If you were visit Oxford, England today, and find your way to the Angus Library of Regent’s Park College (a part of Oxford University), you might just come across an old, nondescript couch settled there in the archives. This antique couch sits at the top of a stone staircase, beside a plaque warning that this area of the library is a “quiet area.” It looks for all the world like a piece of furniture someone put down for a moment and then forgot to move to a better place. And yet this couch has greater significance than you might guess, because William Carey died upon it in Serampore, India, almost two hundred years ago. William Carey’s couch is the next of the twenty-five objects through which we are exploring the history of Christianity.
William Carey was born on August 17, 1761 and raised in Paulerspury, a small village in central England. At the age of fourteen he was apprenticed to a cobbler in a nearby village and, though Carey had been raised Anglican, a fellow apprentice who was a Dissenter influenced him to leave the Church of England and join a Congregational church. This was just the beginning of an important spiritual pilgrimage.
During Carey’s time as an apprentice and shoemaker he found that he was adept at languages and taught himself Greek, Hebrew, Italian, Dutch, and French. In 1783 he became a Baptist and by 1789 was a full-time pastor at Harvey Lane Baptist Church in Leicester. After reading Jonathan Edwards’ account of the life of David Brainerd, as well as the journals of the explorer James Cook, he became increasingly interested in missions and in 1792 published his most enduring work, An Enquiry into the Obligations of Christians to Use Means for the Conversion of the Heathens. This book outlined the Christians’ obligation to do missions, shared a brief history of missions, gave statistical data about the world’s need for missions, provided answers to objections against doing missions, and a contained a proposal for the kind of society that could be formed to support such an effort.
Also in 1792 he preached the sermon which contained the quote that has become indelibly associated with his name: “Expect great things from God; attempt great things for God.” In the fall of that same year, he formed the Baptist Missionary Society alongside other charter members Andrew Fuller, John Ryland, and John Sutcliff. Carey sailed to India the following April, and would never again return to England.
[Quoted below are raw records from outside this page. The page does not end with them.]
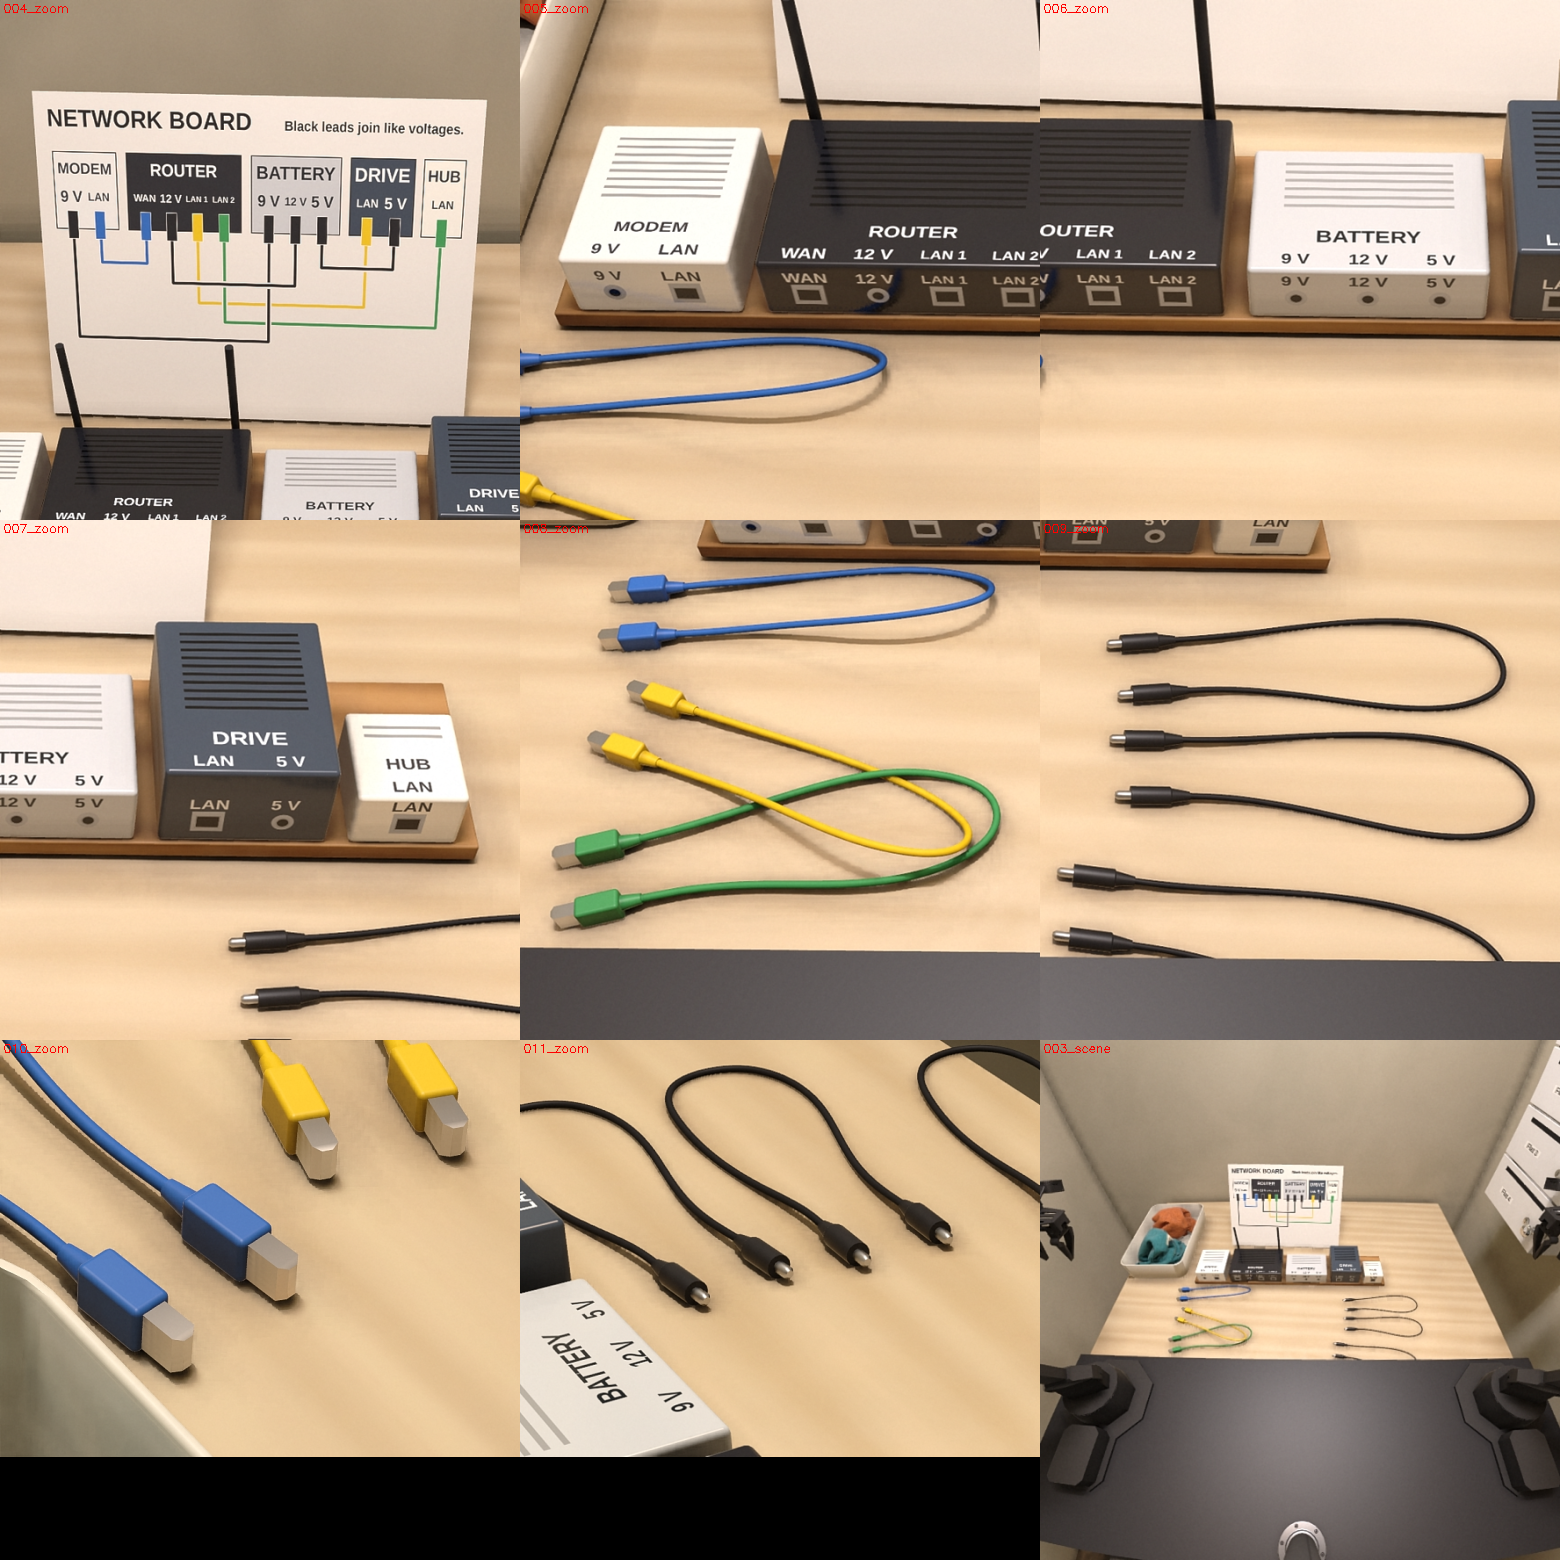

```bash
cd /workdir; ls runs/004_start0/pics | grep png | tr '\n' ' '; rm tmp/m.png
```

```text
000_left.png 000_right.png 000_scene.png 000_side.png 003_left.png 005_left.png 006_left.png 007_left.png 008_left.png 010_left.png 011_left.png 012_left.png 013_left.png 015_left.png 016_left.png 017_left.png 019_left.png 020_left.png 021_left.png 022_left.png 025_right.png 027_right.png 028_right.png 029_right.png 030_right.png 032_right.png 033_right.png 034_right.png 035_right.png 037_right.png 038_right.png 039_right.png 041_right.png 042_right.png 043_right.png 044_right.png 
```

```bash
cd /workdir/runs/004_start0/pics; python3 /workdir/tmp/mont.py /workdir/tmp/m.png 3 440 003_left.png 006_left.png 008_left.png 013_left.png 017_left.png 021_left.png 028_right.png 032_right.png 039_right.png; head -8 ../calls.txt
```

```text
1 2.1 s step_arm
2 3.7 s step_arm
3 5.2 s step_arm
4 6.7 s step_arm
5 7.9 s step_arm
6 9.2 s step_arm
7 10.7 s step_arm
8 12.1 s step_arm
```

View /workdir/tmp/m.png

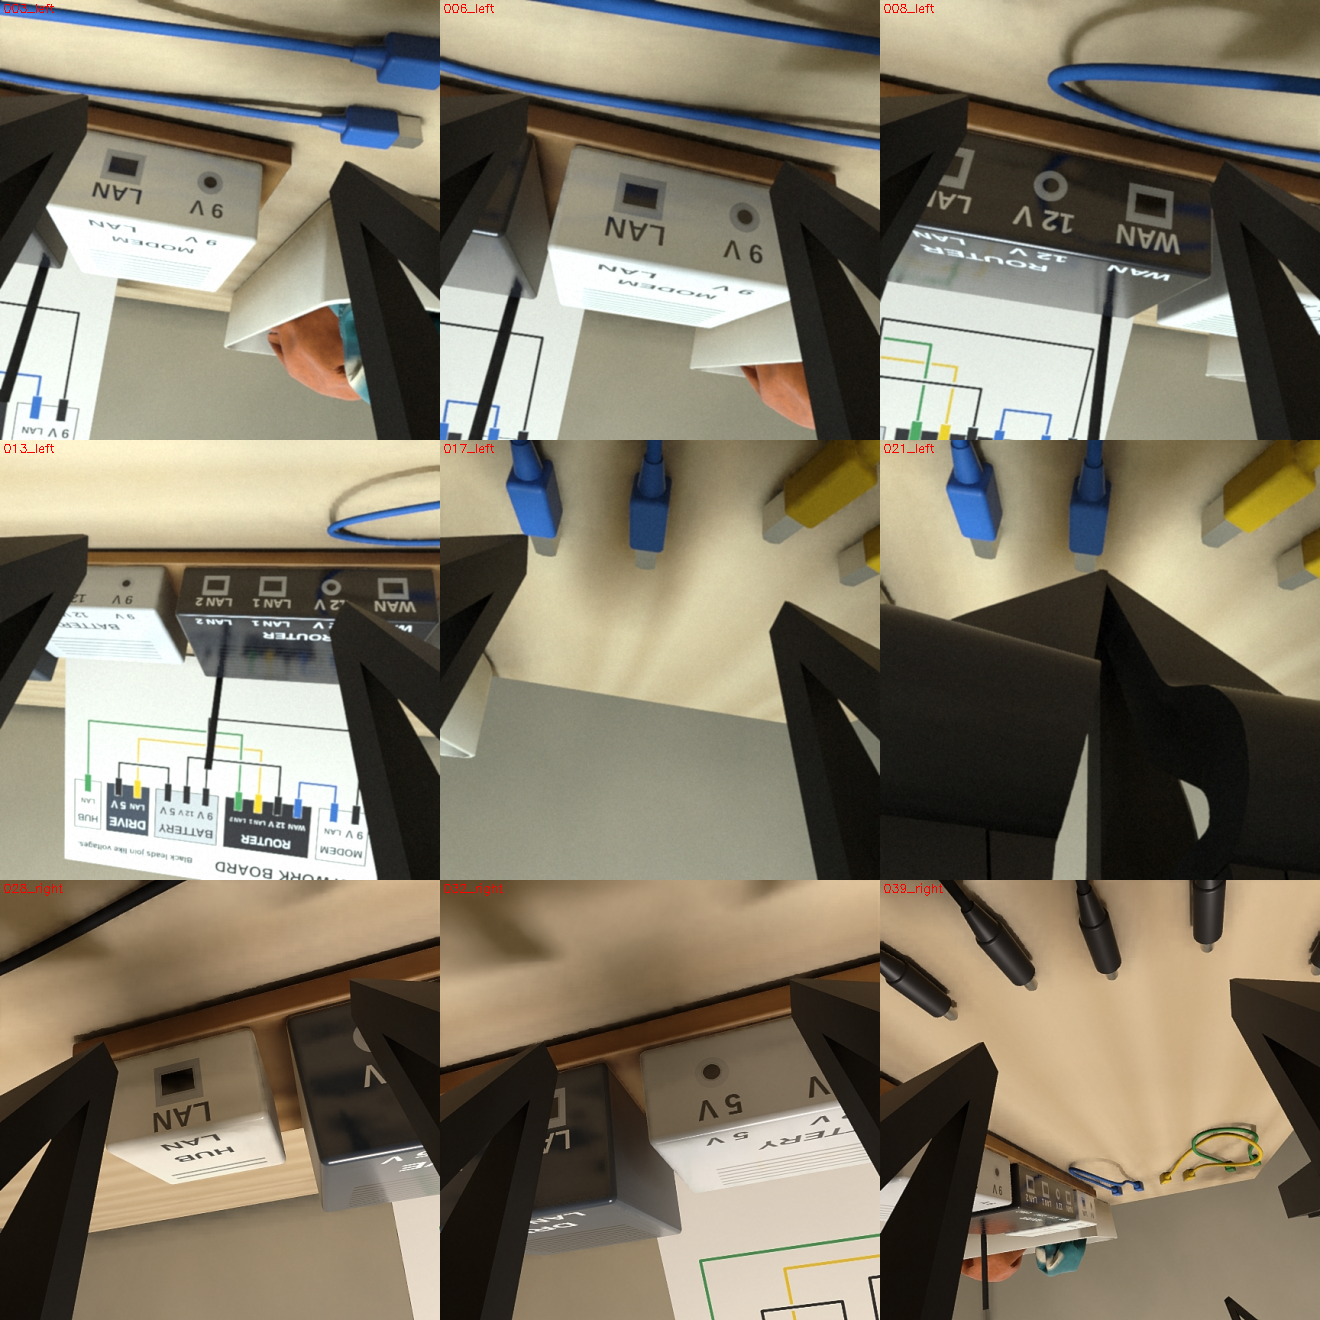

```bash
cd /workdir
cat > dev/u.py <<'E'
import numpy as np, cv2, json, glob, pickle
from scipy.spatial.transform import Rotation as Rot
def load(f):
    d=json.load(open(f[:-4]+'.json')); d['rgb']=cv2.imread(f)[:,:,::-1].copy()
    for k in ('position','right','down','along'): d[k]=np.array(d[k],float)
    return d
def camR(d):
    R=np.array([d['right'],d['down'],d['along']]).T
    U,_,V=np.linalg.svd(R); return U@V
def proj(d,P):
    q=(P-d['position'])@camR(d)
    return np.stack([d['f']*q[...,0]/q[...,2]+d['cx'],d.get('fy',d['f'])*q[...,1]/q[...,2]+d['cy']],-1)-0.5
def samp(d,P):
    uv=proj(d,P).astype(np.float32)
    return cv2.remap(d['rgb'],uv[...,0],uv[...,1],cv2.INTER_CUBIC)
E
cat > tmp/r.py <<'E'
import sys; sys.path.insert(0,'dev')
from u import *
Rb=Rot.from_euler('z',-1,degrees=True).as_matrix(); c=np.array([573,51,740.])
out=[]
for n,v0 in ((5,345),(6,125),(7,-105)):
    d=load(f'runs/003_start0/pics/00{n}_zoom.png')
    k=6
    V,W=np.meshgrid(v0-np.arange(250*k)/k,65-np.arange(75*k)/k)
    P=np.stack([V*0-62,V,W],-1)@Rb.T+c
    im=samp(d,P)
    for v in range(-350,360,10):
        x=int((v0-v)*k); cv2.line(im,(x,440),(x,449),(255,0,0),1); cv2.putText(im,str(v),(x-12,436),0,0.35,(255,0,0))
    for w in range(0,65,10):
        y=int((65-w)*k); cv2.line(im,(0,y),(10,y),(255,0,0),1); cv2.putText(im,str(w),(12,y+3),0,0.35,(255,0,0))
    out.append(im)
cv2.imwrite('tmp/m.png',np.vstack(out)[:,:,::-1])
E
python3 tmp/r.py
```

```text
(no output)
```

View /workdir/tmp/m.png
Over the next 41 years Carey accomplished or influenced a remarkable amount of work, and for good reason is considered the father of modern missions. He translated the entire Bible into India’s major languages: Bengali, Oriya, Marathi, Hindi, Assamese, and Sanskrit and parts of 209 other languages and dialects. He influenced social reform, including the abolition of infanticide, widow burning, and assisted suicide. And he helped found Serampore College, a divinity school for Indians. But, as Mark Galli says, “His greatest legacy was in the worldwide missionary movement of the nineteenth century that he inspired. Missionaries like Adoniram Judson, Hudson Taylor, and David Livingstone, among thousands of others, were impressed not only by Carey’s example, but by his words ‘Expect great things; attempt great things.’ The history of nineteenth-century Protestant missions is in many ways an extended commentary on the phrase.” Carey expected great things from God and on that basis attempted great things; thousands would follow his lead.